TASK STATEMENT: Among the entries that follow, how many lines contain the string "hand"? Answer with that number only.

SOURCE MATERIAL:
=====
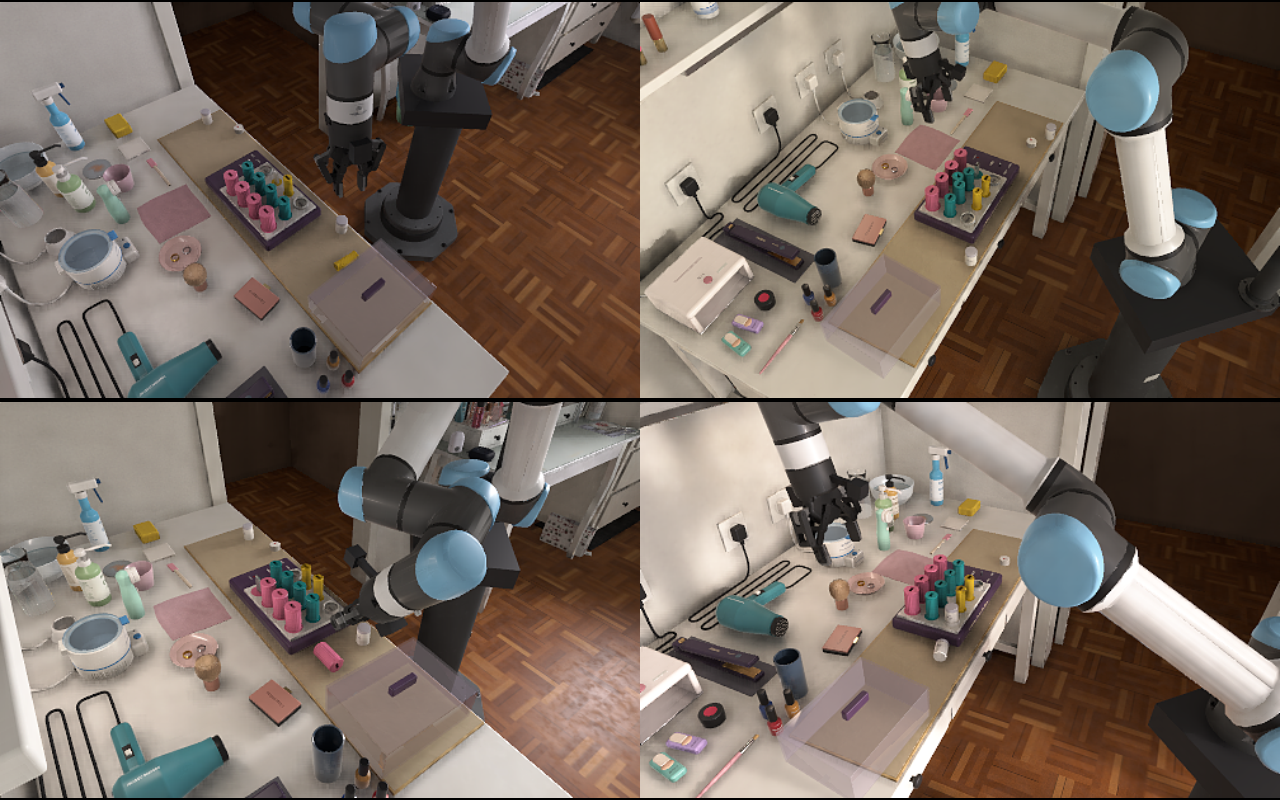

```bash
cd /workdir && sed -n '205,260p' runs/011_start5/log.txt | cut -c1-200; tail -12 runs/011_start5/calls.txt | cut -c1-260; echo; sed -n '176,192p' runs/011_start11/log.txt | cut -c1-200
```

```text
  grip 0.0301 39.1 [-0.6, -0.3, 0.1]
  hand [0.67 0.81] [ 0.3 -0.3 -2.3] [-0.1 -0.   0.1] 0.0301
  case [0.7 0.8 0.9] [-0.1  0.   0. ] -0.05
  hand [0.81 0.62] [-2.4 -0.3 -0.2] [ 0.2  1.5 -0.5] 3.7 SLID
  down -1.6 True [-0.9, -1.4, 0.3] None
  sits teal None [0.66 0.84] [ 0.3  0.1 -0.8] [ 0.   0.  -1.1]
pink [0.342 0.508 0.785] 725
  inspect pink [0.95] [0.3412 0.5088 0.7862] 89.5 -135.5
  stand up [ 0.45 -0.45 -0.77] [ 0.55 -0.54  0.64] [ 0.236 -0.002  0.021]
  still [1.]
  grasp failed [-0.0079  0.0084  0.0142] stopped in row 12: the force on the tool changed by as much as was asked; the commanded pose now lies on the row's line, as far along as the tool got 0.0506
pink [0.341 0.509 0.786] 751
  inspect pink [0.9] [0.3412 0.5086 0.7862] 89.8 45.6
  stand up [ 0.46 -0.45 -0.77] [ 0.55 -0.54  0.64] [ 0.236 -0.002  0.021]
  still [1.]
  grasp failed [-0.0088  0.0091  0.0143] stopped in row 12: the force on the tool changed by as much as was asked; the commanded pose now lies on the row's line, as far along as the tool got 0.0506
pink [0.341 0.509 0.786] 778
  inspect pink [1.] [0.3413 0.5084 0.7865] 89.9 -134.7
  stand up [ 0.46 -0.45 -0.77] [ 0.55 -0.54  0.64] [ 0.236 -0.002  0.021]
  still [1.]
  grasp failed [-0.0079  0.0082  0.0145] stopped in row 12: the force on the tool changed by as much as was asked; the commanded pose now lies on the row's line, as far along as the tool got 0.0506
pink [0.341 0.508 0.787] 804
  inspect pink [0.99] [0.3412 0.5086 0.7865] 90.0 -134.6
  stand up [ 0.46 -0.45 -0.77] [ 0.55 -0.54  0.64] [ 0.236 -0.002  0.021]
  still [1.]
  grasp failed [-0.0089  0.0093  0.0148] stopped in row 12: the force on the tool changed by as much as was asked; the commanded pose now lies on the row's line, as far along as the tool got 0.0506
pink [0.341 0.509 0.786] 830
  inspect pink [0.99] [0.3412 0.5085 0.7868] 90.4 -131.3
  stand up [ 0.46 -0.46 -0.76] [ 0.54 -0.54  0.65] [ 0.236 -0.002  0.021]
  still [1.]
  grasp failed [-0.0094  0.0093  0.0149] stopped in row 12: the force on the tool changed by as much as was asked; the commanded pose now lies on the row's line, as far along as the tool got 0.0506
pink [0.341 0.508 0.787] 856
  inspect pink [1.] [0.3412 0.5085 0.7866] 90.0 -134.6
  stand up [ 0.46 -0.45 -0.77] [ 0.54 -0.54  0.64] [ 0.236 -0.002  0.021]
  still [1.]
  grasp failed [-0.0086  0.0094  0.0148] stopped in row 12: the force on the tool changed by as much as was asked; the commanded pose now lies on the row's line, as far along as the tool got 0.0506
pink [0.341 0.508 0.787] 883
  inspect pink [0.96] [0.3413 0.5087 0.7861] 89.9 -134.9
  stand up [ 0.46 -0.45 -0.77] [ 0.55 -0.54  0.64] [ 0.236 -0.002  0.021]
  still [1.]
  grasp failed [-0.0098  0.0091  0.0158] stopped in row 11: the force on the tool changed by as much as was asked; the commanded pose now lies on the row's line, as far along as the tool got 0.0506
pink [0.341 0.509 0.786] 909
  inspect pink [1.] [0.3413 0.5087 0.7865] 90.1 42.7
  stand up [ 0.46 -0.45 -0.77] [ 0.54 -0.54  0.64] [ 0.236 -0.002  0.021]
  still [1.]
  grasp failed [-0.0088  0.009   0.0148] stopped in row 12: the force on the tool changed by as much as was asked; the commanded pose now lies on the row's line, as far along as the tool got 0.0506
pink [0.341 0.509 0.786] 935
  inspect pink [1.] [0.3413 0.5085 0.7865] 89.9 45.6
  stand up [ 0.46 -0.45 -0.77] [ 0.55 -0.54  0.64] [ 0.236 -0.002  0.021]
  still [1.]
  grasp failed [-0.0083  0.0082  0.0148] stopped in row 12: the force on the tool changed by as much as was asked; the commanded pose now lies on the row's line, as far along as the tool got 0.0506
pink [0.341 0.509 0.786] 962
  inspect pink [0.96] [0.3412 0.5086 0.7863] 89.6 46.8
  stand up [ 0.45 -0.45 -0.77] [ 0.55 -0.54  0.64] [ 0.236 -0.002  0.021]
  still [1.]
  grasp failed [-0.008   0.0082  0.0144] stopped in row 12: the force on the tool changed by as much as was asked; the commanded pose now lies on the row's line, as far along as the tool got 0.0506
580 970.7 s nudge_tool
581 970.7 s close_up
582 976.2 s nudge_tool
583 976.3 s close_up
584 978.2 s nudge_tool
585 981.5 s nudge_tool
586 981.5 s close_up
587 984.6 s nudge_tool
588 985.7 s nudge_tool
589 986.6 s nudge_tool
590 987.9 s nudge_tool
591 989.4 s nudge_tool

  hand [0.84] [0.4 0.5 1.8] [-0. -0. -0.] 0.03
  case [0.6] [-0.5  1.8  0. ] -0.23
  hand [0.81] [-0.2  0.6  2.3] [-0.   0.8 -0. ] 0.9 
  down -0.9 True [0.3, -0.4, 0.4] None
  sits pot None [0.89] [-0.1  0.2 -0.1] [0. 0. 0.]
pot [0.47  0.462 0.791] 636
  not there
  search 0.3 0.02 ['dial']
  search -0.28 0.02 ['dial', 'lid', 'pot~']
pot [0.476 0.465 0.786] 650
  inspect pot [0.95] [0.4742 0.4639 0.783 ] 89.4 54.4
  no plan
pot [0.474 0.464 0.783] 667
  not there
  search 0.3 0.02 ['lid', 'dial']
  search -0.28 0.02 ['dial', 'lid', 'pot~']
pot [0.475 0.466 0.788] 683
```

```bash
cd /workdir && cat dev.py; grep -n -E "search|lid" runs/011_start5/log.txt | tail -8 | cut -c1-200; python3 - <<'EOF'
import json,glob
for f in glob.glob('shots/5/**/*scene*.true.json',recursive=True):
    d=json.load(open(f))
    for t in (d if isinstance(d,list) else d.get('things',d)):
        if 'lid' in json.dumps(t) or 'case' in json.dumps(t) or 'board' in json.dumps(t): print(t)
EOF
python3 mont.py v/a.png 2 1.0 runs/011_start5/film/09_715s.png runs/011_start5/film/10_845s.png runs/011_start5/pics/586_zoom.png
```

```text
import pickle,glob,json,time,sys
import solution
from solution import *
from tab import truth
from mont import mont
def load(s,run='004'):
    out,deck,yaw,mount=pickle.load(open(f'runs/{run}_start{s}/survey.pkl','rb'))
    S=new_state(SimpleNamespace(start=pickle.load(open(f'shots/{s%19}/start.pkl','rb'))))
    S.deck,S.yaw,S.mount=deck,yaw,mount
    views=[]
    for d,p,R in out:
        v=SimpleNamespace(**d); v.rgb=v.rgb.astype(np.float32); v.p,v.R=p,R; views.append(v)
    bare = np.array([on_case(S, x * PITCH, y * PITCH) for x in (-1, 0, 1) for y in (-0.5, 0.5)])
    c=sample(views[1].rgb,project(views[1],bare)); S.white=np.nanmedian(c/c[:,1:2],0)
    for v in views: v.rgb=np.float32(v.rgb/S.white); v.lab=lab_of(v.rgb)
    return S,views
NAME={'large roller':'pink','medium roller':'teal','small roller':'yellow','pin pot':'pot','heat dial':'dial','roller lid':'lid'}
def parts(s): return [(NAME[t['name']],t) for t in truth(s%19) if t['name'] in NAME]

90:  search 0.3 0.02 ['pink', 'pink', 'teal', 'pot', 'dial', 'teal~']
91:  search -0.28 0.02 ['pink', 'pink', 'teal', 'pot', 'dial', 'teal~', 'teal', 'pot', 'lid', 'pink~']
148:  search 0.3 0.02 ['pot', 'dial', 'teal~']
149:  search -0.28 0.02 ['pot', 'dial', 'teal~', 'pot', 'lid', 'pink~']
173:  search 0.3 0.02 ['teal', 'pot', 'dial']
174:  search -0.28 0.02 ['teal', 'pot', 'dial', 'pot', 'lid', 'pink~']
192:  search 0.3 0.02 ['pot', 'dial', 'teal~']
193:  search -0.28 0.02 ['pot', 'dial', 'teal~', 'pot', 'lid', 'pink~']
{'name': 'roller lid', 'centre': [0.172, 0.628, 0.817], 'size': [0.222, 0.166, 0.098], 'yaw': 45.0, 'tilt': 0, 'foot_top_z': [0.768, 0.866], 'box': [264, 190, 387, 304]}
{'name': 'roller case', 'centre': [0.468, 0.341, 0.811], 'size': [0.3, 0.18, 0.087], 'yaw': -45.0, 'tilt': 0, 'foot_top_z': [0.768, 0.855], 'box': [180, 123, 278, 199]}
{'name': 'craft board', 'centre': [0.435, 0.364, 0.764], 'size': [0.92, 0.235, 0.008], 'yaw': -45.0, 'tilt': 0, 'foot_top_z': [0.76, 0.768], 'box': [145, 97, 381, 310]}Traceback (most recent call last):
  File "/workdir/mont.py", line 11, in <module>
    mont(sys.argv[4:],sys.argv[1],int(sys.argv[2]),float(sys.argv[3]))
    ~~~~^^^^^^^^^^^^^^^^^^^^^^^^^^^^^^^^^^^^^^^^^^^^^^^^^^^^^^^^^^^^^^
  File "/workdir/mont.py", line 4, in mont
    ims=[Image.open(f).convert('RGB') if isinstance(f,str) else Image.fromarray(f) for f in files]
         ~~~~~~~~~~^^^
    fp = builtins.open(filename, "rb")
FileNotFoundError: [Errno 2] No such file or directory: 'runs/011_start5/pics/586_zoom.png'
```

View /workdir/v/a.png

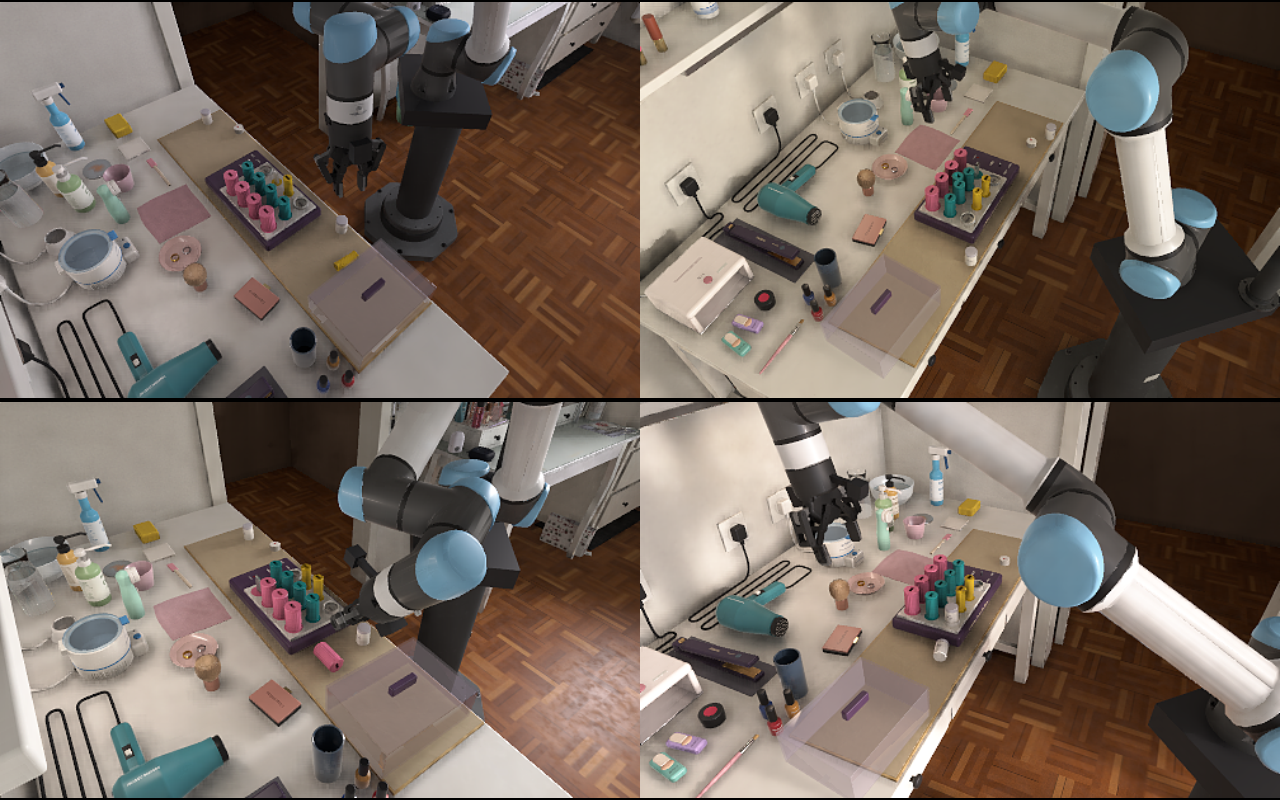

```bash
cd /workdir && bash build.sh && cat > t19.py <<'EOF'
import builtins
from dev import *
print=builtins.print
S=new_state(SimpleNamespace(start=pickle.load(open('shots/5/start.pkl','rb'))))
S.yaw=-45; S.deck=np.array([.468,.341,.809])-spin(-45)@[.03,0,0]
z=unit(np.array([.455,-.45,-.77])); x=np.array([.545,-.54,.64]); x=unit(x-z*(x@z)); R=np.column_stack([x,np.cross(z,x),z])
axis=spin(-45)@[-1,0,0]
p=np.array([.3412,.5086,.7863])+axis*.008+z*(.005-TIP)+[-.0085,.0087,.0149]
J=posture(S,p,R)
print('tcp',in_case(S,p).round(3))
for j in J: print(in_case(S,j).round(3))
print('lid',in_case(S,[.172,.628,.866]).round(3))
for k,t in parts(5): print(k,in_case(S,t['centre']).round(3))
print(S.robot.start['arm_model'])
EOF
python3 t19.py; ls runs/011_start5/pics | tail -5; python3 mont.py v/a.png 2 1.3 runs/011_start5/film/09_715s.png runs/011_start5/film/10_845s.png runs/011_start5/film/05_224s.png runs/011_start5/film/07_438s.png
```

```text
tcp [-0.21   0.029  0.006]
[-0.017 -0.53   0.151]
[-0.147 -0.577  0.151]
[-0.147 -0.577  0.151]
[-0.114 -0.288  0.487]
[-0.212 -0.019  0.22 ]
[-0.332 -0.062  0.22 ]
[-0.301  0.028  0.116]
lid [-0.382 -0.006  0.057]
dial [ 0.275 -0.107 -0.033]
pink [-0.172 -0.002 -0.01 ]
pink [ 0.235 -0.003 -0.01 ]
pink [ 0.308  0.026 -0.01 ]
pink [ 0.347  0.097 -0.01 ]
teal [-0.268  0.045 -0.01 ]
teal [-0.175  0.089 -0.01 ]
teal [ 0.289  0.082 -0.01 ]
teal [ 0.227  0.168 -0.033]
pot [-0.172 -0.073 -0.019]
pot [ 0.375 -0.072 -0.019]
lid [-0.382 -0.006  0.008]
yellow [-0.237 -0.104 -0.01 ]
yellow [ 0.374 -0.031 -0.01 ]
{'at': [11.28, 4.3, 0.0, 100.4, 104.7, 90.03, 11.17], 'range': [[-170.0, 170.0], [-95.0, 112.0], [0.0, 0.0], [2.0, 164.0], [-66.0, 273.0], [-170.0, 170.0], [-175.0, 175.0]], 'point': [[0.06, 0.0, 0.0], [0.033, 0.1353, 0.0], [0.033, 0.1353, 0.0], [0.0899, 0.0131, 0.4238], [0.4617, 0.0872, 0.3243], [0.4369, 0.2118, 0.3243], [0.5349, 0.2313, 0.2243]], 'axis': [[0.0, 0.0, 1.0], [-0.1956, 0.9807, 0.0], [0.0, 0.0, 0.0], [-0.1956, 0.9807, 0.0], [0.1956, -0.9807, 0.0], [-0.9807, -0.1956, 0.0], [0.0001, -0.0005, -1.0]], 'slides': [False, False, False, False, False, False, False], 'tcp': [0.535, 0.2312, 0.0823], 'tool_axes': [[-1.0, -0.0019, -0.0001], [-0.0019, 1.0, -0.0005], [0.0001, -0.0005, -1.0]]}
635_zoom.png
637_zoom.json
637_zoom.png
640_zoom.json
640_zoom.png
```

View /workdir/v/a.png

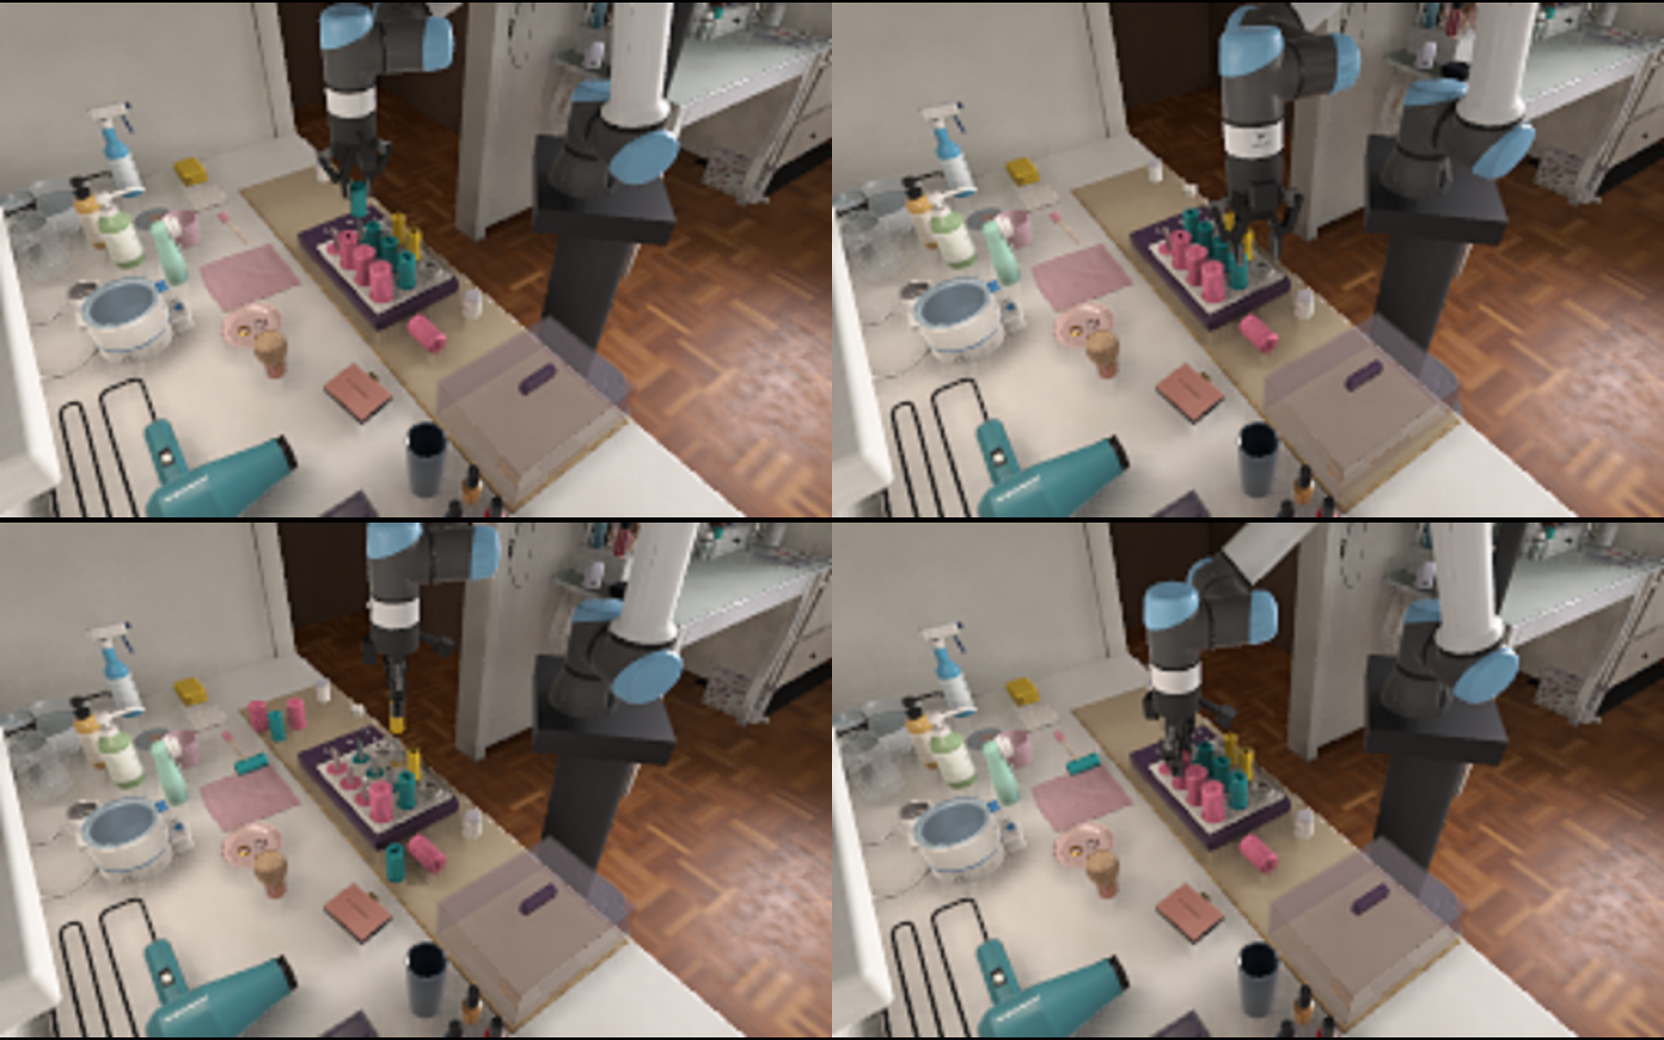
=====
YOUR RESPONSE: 4